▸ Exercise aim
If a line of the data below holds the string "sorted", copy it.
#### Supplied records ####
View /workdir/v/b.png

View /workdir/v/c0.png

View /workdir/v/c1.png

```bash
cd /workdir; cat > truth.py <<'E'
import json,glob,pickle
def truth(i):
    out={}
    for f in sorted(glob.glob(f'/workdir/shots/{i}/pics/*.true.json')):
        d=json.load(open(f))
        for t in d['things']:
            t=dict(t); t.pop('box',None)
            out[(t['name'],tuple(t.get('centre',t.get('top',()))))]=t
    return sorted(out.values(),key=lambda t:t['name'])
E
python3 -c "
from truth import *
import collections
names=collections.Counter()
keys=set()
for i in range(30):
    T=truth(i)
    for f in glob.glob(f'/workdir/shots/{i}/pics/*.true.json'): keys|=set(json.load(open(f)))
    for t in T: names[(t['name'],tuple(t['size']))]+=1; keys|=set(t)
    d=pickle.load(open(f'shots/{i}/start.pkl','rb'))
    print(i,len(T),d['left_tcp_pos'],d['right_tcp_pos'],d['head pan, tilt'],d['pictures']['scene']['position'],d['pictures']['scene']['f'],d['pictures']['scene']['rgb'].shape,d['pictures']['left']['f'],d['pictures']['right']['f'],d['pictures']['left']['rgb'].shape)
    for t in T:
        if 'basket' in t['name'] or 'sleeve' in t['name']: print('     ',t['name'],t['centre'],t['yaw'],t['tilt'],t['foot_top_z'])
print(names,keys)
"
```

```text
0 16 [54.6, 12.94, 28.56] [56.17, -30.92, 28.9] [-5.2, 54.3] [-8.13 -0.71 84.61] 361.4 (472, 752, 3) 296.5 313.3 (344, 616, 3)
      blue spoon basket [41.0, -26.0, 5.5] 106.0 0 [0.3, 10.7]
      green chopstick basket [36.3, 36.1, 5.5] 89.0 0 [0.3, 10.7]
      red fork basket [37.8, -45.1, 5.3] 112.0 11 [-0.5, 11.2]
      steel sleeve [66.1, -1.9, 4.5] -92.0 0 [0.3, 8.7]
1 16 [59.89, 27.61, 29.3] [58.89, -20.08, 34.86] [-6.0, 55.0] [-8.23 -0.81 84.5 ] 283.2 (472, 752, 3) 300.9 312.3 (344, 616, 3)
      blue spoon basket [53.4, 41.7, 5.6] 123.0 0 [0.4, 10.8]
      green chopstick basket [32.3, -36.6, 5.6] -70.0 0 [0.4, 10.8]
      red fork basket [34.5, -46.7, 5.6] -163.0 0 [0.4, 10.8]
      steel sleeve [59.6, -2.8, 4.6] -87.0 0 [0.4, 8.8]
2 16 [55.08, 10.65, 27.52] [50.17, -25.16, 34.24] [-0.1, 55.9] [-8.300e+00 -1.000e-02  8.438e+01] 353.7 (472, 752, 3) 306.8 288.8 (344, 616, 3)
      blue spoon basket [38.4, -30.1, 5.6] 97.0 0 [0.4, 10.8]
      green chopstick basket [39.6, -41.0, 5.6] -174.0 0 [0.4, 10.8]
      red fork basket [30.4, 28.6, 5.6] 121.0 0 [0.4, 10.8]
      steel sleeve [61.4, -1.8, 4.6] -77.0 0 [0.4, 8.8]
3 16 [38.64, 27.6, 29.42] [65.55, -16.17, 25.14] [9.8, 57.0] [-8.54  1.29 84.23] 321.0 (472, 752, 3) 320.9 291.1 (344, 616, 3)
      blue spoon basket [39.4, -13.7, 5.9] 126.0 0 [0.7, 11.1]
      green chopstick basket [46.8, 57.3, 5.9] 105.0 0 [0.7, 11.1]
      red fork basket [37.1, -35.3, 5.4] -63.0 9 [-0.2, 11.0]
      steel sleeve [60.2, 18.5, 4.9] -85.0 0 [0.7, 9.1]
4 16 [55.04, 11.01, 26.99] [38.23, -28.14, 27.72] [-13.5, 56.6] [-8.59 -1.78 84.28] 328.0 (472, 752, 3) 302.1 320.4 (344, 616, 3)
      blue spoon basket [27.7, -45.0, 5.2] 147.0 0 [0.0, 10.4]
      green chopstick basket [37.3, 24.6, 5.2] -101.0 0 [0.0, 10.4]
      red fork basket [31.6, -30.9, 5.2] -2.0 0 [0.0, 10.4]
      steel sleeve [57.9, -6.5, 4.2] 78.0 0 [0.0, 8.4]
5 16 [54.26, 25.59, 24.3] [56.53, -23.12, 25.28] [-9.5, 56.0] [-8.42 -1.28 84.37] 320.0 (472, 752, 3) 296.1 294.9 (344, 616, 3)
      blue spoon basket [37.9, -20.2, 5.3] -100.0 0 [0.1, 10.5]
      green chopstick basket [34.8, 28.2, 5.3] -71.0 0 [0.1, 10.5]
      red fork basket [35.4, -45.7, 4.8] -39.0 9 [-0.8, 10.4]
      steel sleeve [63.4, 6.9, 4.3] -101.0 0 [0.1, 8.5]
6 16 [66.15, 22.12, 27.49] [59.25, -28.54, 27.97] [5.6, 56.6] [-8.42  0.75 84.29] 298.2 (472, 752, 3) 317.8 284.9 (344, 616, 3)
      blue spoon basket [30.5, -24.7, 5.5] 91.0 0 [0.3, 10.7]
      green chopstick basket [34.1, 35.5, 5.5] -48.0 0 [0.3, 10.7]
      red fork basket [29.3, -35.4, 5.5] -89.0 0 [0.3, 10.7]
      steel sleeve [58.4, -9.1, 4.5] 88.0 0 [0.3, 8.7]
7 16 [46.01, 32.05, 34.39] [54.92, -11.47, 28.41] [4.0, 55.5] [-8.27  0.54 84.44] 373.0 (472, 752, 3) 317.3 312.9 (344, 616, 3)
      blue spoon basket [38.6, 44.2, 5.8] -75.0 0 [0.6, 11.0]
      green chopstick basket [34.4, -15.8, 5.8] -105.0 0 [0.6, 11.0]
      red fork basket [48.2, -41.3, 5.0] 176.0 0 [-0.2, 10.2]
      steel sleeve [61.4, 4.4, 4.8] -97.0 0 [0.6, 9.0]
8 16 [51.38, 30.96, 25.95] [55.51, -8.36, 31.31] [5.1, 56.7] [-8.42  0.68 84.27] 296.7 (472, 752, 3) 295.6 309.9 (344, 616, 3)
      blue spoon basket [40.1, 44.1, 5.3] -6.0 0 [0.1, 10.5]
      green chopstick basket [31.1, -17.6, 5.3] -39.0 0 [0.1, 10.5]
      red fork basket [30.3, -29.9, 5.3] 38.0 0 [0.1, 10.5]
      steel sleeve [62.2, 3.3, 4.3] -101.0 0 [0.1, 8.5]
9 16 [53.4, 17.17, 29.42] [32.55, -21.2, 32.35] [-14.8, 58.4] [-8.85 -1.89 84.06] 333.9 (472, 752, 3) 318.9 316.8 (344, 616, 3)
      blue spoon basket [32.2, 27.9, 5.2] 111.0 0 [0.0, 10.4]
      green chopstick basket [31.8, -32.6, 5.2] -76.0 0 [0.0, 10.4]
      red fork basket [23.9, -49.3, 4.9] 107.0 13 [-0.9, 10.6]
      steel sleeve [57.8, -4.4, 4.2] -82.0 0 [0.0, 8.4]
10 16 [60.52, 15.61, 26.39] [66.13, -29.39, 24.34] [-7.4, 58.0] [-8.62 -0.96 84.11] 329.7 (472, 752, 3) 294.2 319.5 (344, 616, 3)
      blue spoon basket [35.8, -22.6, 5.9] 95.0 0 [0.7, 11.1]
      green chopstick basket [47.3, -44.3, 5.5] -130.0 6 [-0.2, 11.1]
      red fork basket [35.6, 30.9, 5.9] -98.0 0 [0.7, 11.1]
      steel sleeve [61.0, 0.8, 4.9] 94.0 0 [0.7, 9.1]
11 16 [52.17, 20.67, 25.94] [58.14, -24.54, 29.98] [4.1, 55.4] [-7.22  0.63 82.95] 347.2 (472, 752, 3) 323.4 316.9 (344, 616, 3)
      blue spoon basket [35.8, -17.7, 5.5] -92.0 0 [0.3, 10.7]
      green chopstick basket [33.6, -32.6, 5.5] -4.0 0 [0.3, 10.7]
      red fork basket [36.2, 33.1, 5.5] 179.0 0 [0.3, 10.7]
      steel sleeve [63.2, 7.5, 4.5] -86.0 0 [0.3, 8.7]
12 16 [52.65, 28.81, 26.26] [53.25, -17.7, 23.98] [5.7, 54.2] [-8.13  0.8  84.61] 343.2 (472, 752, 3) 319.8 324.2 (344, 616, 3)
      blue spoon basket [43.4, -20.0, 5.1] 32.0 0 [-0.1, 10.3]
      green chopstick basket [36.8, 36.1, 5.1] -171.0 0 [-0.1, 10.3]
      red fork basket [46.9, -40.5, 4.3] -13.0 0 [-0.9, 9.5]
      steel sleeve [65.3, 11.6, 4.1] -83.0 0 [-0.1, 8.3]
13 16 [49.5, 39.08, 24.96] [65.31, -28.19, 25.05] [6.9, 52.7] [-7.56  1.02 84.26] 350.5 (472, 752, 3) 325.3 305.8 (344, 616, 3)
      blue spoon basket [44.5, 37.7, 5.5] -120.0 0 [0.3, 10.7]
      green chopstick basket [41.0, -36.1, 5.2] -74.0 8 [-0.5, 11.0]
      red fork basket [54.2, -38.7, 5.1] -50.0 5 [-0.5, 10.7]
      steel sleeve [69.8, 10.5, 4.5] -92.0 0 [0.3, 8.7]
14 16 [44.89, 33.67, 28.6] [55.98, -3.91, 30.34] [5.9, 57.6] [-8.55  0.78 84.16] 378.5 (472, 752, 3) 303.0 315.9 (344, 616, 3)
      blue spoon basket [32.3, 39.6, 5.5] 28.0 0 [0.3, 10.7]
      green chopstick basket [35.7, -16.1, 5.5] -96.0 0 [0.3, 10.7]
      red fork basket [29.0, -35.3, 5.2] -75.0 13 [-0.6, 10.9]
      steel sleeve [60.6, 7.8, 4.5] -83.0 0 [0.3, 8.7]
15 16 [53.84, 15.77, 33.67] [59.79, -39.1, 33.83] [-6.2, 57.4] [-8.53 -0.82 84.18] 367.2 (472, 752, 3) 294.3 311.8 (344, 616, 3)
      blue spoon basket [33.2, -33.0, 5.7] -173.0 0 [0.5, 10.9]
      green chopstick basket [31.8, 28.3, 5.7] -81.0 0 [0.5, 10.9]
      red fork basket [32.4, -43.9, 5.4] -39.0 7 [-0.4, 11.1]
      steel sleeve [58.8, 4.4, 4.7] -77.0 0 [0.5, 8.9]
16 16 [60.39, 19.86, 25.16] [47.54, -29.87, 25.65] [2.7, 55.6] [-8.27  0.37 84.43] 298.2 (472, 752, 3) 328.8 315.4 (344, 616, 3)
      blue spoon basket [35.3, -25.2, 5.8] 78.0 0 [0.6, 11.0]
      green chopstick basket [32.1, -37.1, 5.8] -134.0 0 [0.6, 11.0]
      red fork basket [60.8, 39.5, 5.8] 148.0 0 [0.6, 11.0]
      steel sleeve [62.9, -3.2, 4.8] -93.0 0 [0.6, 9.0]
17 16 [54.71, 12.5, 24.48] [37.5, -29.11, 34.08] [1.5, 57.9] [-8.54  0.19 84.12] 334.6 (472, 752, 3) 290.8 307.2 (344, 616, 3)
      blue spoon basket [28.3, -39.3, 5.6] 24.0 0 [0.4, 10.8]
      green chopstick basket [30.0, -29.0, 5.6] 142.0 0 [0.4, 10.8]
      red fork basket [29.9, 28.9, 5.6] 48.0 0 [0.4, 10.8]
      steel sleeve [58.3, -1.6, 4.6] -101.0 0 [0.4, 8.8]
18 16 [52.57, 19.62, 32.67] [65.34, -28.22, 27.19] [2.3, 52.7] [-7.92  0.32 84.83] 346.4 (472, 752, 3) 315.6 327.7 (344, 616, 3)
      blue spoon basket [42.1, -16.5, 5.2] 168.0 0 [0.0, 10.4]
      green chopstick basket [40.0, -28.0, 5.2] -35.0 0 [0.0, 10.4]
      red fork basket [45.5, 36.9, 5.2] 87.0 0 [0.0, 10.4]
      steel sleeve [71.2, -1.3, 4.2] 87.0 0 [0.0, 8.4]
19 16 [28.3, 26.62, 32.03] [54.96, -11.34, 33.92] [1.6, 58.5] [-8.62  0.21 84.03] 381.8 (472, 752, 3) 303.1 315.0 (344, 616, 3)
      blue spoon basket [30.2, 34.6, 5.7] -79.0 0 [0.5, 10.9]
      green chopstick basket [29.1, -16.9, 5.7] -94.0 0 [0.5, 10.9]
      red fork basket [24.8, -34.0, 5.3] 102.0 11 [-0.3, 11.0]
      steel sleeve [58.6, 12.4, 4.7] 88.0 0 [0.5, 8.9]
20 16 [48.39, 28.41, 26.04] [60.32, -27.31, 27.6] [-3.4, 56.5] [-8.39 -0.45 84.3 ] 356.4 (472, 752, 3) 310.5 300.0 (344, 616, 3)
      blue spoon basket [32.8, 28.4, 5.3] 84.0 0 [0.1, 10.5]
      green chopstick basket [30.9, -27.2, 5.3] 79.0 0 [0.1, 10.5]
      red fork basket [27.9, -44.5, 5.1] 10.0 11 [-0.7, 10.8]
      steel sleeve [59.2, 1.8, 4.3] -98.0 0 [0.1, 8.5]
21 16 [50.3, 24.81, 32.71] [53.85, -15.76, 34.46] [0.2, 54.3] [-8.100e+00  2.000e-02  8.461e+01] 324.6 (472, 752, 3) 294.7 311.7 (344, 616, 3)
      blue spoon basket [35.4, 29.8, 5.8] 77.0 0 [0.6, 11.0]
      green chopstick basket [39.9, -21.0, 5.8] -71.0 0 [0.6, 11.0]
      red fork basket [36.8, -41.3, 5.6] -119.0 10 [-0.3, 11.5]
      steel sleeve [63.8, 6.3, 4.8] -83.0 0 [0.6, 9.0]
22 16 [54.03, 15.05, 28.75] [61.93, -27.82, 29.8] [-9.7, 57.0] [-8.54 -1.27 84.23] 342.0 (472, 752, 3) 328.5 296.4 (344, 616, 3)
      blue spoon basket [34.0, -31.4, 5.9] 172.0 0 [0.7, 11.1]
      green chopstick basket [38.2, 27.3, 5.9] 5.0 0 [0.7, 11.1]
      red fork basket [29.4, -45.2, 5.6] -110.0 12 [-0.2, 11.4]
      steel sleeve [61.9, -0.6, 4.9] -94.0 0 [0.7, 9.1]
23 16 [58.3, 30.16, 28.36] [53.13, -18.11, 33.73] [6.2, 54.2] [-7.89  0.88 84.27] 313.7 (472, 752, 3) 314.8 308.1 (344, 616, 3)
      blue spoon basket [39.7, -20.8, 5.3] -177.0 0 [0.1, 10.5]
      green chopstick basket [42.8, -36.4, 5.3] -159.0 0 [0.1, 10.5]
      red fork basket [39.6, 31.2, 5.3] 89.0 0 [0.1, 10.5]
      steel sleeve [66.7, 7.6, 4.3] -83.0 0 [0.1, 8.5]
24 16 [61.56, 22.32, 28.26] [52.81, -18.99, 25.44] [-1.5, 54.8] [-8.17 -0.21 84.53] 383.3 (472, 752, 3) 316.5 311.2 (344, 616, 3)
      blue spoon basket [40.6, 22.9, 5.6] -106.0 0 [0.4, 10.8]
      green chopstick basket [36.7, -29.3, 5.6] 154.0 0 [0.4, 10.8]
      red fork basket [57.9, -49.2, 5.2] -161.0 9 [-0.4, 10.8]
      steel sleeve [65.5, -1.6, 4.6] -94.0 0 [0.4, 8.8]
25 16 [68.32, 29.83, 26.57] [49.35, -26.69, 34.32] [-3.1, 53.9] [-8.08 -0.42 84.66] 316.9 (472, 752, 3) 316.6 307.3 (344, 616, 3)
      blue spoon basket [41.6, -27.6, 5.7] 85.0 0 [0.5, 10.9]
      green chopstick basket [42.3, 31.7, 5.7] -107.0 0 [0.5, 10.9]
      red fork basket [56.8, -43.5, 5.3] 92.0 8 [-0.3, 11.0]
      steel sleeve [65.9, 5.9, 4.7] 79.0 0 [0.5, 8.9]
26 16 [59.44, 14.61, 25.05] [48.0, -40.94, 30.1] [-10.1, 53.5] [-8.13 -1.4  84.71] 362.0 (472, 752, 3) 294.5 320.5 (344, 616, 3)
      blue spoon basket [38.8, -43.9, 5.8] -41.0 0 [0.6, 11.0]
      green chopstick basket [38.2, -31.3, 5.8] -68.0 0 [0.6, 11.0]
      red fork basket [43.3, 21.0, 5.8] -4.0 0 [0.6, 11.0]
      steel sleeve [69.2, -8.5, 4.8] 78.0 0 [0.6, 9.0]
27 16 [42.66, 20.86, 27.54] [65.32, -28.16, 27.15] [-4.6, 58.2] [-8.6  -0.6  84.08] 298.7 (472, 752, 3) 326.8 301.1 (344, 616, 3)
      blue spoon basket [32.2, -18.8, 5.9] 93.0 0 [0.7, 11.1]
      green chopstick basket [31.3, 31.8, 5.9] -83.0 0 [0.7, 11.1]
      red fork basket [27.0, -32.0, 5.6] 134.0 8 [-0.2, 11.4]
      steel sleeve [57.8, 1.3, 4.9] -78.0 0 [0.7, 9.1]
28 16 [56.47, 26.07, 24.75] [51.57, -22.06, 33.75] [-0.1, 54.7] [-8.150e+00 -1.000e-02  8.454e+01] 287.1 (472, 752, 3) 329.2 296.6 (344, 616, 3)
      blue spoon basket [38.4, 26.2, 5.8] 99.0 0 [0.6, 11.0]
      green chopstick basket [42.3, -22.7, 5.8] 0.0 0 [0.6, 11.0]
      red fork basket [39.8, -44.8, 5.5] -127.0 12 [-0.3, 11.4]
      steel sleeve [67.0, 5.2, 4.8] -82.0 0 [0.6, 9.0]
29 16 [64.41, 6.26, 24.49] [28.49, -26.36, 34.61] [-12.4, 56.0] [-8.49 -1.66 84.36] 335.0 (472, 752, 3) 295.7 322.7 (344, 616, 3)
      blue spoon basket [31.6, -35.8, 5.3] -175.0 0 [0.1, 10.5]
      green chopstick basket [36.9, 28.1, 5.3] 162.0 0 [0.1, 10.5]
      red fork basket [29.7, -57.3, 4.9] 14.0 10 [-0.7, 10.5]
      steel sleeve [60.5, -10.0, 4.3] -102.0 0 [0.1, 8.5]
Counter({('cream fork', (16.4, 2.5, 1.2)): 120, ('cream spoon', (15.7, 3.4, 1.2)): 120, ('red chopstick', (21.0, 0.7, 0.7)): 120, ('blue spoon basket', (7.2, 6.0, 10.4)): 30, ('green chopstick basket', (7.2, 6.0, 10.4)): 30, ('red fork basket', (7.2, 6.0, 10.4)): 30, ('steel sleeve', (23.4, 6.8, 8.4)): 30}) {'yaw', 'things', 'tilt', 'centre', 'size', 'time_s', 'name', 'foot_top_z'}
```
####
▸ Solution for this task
    for f in sorted(glob.glob(f'/workdir/shots/{i}/pics/*.true.json')):
    return sorted(out.values(),key=lambda t:t['name'])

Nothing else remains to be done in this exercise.